Oremus pro Pontifice nostro Franzisco.

Dominus conservet eum et vivificet eum

et beatum faciat eum in terra et

non tradat eum in animam inimicorum eius.

Mittwoch, 22. Februar 2012

Philothea: Gottseligkeit – die individuellen Facetten


„Wäre es angenehm, wenn ein Bischof einsiedlerisch sein wollte, wie der Karthäuser, wenn der Ehegatte auf allen Erwerb verzichten wollte, wie der Kapuziner,  wenn der Handwerker den ganzen Tag in der Kirche zubrächte, wie der Ordensmann, und wenn Letzterer all dem Gedränge von Geschäften zum Dienste des Nächsten sich immerdar aussetzte, wie der Bischof? Wäre solche Gottseligkeit nicht töricht, unordentlich und unerträglich? Und doch werden solche Fehler oft begangen; und die Welt, die zwischen der Gottseligkeit und der Unbesonnenheit jener, welche gottselig zu sein vermeinen, nicht unterscheidet oder nicht unterscheiden will, tadelt  und schmäht die Gottseligkeit, die doch an solchen Unordnungen nichts weniger als Schuld ist.
... In welchen Verhältnissen wir immer sein mögen, wir können und sollen nach einem vollkommenen Leben trachten.“
Philothea , I.3

Wie notwendig wäre doch die Neuentdeckung dessen,was mit Gottseligkeit gemeint ist, gerade in unserer Zeit, wo unter anderem der Irrtum so verbreitet ist, nur der sei vollwertig in seinem Christsein, der ein geistliches Amt innehabe, alles andere sei irgendwie minderwertig. Und zwar wird dies keineswegs vom Lehramt der Kirche so vorgetragen. Nein, leider sind es Laien und Kleriker hierzulande, die darauf bestehen, dass nur die Ausübung eines kirchlichen Amtes (insbesondere das des Priesters, wobei dessen Weihe als reine Amtsermächtigung betrachtet wird) ein vollwertiges Christsein ermögliche. – Eine wahrhaft merkwürdige Irrlehre, wenn man sie auf den Punkt bringt. 

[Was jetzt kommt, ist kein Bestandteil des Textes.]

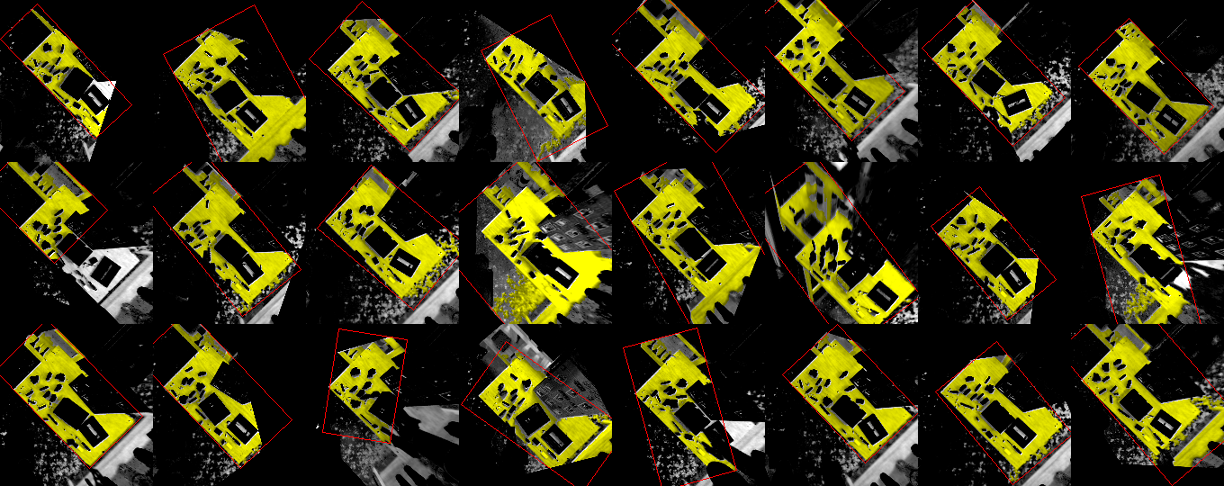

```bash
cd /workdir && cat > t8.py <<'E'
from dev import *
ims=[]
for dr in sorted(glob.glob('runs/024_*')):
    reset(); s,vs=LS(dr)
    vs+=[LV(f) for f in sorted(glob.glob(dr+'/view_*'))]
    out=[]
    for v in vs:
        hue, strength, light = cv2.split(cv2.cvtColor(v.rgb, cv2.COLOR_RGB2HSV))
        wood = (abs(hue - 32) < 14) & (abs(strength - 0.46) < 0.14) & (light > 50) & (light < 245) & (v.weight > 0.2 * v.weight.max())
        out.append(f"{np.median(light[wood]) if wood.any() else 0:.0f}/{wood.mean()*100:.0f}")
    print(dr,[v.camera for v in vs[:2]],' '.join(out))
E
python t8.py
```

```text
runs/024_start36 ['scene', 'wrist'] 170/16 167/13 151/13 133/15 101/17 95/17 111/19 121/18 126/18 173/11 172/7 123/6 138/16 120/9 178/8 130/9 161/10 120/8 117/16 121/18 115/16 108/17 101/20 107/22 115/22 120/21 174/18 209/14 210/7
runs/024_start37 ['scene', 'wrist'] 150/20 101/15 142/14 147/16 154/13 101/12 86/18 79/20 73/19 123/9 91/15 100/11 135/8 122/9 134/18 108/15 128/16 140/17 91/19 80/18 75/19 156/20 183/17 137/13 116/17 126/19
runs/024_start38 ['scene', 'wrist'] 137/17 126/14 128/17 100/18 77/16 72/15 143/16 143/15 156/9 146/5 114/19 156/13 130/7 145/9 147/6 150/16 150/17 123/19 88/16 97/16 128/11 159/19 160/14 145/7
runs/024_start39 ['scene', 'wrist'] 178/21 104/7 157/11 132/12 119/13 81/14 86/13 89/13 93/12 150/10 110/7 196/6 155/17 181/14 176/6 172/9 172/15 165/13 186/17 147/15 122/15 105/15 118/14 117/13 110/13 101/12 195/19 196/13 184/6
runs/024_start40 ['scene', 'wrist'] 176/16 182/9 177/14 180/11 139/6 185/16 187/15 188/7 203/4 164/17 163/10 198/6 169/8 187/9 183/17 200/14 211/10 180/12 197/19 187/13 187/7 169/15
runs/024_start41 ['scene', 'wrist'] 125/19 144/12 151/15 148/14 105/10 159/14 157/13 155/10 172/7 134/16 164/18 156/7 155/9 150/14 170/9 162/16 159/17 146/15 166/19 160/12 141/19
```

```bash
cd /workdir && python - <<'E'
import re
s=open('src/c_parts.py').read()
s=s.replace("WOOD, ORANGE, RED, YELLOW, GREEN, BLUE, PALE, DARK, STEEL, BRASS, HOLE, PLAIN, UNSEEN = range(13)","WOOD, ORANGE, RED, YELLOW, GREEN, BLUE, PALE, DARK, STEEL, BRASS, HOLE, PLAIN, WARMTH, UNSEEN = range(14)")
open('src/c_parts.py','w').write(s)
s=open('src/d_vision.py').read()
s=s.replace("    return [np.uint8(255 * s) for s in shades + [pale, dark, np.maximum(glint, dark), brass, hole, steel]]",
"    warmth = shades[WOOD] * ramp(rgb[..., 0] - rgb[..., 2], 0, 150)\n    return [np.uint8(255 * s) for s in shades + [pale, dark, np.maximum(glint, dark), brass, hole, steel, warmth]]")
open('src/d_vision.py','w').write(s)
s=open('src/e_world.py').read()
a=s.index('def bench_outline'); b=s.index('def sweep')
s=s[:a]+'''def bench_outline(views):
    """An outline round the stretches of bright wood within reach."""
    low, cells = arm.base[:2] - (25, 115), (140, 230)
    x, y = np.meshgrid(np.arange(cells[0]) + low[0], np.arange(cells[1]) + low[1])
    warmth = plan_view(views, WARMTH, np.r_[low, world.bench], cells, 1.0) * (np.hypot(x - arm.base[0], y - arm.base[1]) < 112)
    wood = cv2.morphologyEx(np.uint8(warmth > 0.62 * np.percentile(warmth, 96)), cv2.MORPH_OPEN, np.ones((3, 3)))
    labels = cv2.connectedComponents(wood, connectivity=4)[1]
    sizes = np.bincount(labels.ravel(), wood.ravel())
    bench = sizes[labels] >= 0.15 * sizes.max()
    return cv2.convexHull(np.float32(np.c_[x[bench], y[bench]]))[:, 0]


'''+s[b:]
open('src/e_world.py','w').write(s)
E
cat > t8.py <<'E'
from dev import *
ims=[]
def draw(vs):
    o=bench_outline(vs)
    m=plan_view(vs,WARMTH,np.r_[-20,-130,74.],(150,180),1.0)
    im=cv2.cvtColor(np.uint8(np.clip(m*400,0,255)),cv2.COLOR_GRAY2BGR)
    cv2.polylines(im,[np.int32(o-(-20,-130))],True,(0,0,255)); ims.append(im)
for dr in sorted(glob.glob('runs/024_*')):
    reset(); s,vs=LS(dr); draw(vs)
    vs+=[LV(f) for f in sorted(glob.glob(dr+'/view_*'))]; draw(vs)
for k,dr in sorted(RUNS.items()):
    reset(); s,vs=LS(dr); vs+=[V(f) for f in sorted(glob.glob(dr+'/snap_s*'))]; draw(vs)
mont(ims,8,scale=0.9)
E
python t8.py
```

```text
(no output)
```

Die gleiche Taktik der Verwirrung versucht kontemplative Ordensleute vom Gebet fernzuhalten, damit sie sich stärker caritativ betätigen oder verführt Bischöfe dazu, in demonstrativer Sorge um Suchende und Nichtgläubige die Bedürfnisse der ihnen anvertrauten Gläubigen, die doch auch Anleitung und Fürsorge benötigen, zu vernachlässigen – mit dem Erfolg, dass die Herde, der sie andere ursprünglich hinzufügen möchten, durch mangelnde Fürsorge immer kleiner wird, woraufhin manche alle zerstreuten Schafe, um die sie sich gar nicht kümmern können, weil sie sie nicht erreichen, zur Standardherde erklären, für die sie da sein möchten, obwohl so nur noch eine Utopie gepflegt wird. Würden sie stattdessen ihre Herde pflegen und Missionare beauftragen, die den Umherirrenden nachgehen, wäre allen gedient.

Jeder steht in Gefahr, genau das unbedingt verwirklichen zu wollen, was gerade nicht die eigene Aufgabe ist – ohne die Gottseligkeit, die jeden, gleich in welchem Stand und welcher Lage befähigt, das Christsein in ganzer Fülle zu leben und zu verwirklichen und durch die alles geheiligt wird.